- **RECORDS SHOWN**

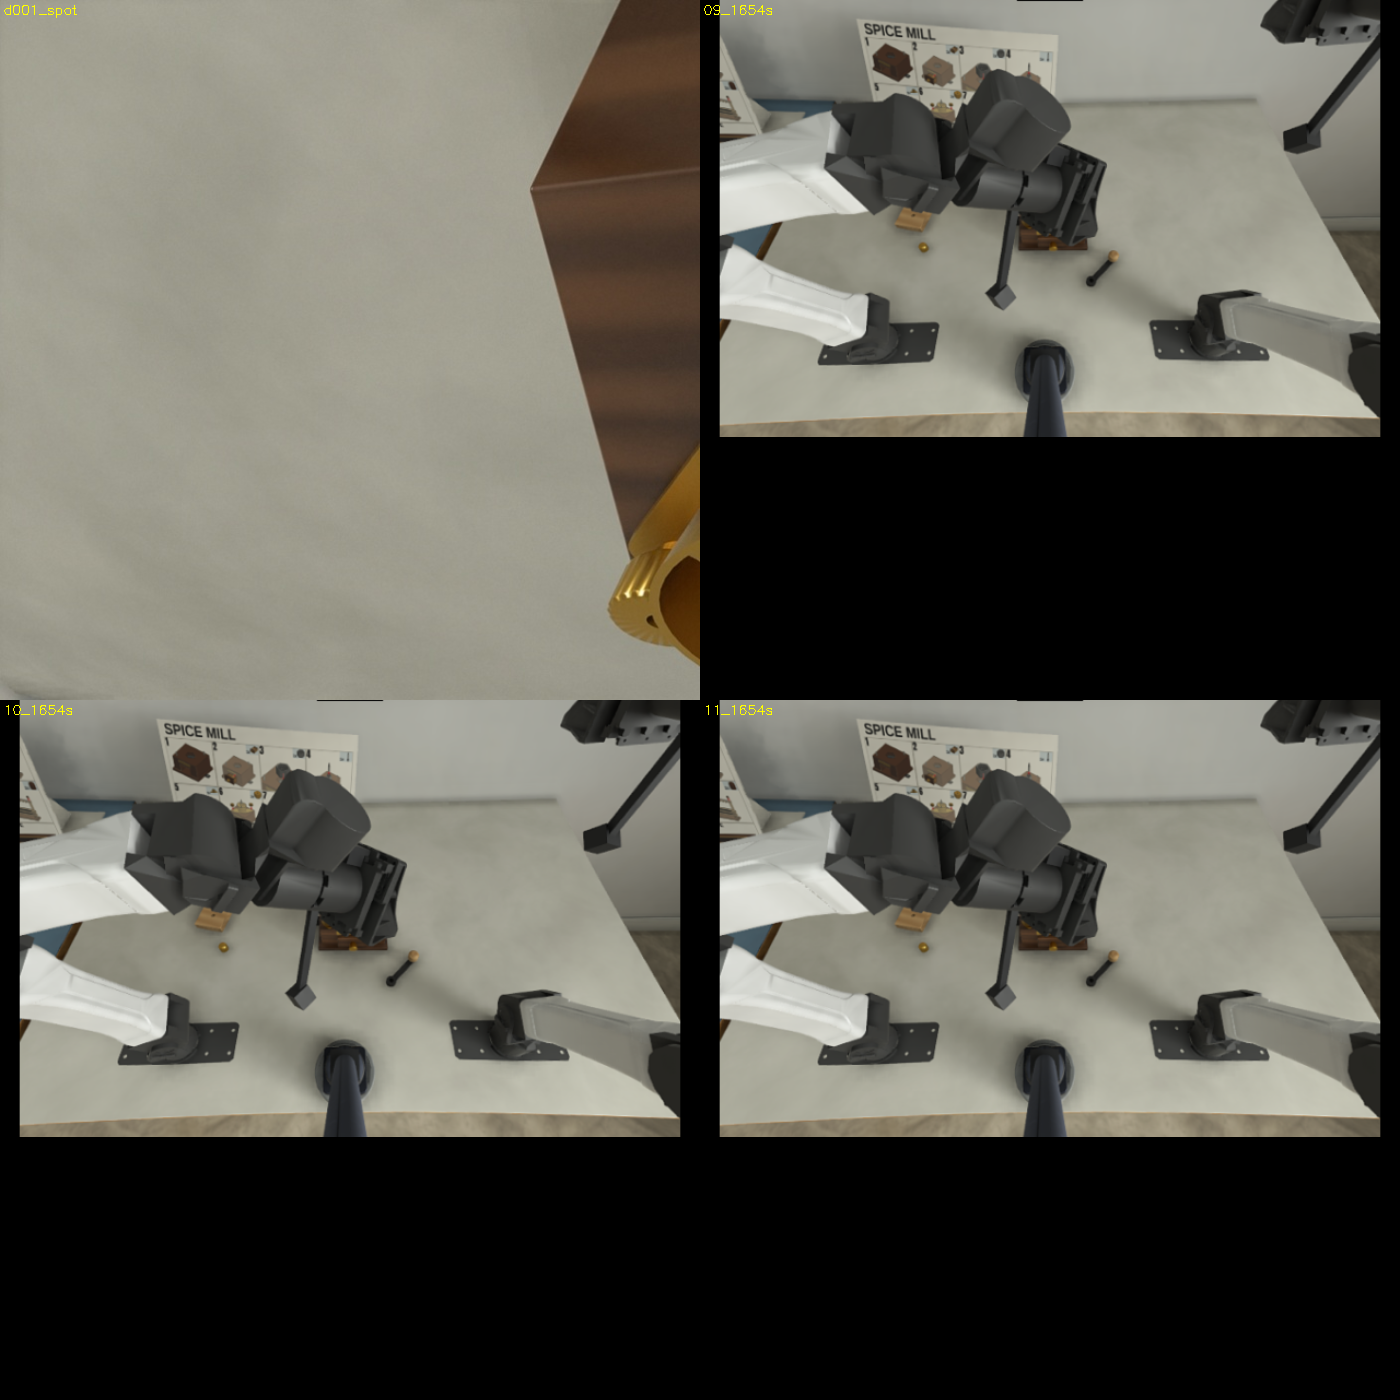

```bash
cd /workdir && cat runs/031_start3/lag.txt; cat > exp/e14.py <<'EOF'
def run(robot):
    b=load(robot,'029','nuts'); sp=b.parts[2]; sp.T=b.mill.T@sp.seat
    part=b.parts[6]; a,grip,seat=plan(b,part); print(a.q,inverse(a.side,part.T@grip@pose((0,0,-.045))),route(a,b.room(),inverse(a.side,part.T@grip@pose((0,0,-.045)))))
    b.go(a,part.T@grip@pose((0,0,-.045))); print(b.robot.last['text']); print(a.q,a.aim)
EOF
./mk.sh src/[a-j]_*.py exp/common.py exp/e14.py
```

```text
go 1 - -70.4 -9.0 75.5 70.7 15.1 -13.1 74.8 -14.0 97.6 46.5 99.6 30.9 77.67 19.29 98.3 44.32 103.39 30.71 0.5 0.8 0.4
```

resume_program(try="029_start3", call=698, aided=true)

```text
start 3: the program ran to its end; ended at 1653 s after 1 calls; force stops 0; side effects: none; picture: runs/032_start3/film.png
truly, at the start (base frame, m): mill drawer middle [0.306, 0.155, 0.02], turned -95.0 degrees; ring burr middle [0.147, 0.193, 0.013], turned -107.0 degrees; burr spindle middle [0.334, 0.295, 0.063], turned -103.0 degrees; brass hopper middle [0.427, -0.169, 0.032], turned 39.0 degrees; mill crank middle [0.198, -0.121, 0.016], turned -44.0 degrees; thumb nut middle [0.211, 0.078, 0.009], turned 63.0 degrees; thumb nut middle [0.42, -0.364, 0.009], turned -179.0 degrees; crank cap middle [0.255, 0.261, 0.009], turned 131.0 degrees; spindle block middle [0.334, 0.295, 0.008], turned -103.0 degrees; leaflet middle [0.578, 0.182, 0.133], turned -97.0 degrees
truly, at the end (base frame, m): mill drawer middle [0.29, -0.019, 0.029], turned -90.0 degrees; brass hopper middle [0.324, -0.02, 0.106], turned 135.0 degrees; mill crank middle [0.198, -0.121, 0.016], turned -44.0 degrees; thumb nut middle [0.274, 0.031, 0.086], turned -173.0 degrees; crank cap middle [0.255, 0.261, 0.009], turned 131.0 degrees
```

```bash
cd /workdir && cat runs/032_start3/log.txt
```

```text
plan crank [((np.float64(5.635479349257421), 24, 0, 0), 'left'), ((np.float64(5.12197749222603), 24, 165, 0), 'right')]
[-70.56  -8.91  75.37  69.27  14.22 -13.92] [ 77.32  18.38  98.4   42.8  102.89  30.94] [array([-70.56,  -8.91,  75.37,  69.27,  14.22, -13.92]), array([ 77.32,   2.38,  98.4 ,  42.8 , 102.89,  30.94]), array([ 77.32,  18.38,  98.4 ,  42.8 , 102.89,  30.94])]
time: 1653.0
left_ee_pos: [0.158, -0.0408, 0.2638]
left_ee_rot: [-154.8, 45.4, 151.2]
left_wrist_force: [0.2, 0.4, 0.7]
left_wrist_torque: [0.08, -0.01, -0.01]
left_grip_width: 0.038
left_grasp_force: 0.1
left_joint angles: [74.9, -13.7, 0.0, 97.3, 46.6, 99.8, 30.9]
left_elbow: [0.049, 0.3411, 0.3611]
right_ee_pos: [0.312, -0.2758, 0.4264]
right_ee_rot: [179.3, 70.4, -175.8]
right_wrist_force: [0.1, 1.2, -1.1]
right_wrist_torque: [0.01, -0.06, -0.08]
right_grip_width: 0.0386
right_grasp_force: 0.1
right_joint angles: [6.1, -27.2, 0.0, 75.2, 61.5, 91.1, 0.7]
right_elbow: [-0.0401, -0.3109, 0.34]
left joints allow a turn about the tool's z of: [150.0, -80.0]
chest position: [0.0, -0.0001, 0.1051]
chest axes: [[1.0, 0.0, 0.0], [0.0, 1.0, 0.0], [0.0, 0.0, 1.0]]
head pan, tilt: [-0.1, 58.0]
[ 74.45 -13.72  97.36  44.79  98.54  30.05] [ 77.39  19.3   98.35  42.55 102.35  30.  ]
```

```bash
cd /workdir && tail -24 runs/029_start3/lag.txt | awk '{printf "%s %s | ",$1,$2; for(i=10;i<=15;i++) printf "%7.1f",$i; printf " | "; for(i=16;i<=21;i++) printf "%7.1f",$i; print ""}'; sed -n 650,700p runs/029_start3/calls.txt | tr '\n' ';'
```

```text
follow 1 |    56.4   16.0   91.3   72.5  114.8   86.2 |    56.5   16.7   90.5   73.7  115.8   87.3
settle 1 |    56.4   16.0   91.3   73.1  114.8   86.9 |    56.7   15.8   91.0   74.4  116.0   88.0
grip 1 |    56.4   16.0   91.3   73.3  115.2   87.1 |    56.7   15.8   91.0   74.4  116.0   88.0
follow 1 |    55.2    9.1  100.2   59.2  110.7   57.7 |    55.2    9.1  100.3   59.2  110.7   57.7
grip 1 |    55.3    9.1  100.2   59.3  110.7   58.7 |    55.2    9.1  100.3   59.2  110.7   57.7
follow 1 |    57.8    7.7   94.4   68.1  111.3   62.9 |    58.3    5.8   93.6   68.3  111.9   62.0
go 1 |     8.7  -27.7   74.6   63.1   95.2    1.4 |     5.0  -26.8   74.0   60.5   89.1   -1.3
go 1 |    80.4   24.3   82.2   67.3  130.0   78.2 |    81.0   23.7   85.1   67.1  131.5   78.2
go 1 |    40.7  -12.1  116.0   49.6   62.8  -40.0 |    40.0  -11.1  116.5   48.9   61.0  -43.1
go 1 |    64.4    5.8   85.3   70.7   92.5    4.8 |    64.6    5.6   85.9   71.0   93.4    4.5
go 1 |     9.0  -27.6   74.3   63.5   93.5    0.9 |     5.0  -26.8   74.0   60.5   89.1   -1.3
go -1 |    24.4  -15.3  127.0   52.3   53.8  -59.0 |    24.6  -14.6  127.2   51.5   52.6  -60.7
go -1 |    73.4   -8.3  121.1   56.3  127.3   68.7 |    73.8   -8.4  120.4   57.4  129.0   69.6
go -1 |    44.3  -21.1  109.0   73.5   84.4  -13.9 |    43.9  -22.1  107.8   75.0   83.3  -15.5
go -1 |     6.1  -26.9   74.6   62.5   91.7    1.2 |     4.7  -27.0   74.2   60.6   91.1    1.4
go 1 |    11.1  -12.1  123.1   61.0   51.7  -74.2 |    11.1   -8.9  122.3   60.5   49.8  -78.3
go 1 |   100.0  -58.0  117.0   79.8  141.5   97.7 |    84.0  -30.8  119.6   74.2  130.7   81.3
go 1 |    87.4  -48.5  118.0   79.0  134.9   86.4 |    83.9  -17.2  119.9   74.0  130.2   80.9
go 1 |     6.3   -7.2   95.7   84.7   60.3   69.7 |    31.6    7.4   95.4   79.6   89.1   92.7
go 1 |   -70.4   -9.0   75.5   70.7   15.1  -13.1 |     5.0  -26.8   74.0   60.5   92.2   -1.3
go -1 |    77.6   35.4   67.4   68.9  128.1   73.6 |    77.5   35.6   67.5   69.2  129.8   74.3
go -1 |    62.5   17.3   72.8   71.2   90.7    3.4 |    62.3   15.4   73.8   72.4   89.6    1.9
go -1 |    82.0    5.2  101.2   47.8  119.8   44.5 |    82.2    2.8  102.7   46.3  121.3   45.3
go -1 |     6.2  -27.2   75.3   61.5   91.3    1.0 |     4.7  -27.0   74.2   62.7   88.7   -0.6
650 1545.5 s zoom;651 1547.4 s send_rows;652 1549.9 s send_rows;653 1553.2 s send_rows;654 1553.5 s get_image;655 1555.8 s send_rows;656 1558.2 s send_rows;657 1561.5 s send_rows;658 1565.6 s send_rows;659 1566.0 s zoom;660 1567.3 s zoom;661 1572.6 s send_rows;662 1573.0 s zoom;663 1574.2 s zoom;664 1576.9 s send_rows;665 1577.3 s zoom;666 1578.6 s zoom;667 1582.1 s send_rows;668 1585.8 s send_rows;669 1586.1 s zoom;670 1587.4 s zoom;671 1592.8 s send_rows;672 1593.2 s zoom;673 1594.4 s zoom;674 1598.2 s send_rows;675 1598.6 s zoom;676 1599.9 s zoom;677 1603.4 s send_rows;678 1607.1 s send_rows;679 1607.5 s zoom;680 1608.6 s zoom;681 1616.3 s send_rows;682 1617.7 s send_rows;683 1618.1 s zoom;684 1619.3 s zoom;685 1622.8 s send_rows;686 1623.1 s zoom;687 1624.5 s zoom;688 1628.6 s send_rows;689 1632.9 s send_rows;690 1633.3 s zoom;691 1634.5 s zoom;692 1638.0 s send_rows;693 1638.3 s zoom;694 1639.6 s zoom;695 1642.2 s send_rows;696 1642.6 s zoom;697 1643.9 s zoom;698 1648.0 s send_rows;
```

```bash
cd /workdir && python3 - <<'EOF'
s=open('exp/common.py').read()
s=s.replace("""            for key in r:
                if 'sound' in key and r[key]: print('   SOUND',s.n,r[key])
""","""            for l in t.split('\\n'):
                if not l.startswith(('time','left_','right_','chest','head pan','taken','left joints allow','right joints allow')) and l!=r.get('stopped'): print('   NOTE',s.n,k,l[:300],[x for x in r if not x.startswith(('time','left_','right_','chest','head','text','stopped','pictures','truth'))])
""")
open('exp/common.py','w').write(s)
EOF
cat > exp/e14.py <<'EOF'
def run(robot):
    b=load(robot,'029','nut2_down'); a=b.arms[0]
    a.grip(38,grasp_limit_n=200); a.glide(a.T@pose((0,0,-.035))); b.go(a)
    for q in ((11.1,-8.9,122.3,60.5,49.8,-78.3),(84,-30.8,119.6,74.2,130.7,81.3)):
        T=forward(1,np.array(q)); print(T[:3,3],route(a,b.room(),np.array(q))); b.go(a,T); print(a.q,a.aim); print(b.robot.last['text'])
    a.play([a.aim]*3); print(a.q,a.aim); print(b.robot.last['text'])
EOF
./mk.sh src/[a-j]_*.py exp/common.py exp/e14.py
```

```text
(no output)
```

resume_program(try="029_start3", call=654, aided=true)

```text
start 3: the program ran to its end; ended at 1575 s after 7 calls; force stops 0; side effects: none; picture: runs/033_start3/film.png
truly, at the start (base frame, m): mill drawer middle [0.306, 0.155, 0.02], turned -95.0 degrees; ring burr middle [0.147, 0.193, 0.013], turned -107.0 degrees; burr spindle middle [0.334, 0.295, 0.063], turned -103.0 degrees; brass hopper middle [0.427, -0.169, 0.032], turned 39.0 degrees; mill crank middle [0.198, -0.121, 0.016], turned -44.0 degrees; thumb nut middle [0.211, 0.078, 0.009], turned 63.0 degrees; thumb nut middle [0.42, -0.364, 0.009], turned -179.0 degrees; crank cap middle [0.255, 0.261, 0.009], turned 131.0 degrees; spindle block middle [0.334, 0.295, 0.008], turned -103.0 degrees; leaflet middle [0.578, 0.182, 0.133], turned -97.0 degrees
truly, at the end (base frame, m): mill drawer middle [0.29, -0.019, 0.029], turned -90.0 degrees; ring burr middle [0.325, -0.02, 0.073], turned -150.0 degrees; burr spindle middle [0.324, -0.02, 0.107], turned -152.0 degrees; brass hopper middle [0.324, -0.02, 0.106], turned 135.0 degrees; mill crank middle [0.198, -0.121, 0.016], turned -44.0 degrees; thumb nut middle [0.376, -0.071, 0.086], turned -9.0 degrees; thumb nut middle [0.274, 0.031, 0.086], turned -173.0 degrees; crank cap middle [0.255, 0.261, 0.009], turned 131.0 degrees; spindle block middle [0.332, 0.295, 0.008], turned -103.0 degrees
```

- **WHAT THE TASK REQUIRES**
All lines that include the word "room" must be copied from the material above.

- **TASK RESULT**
    part=b.parts[6]; a,grip,seat=plan(b,part); print(a.q,inverse(a.side,part.T@grip@pose((0,0,-.045))),route(a,b.room(),inverse(a.side,part.T@grip@pose((0,0,-.045)))))
        T=forward(1,np.array(q)); print(T[:3,3],route(a,b.room(),np.array(q))); b.go(a,T); print(a.q,a.aim); print(b.robot.last['text'])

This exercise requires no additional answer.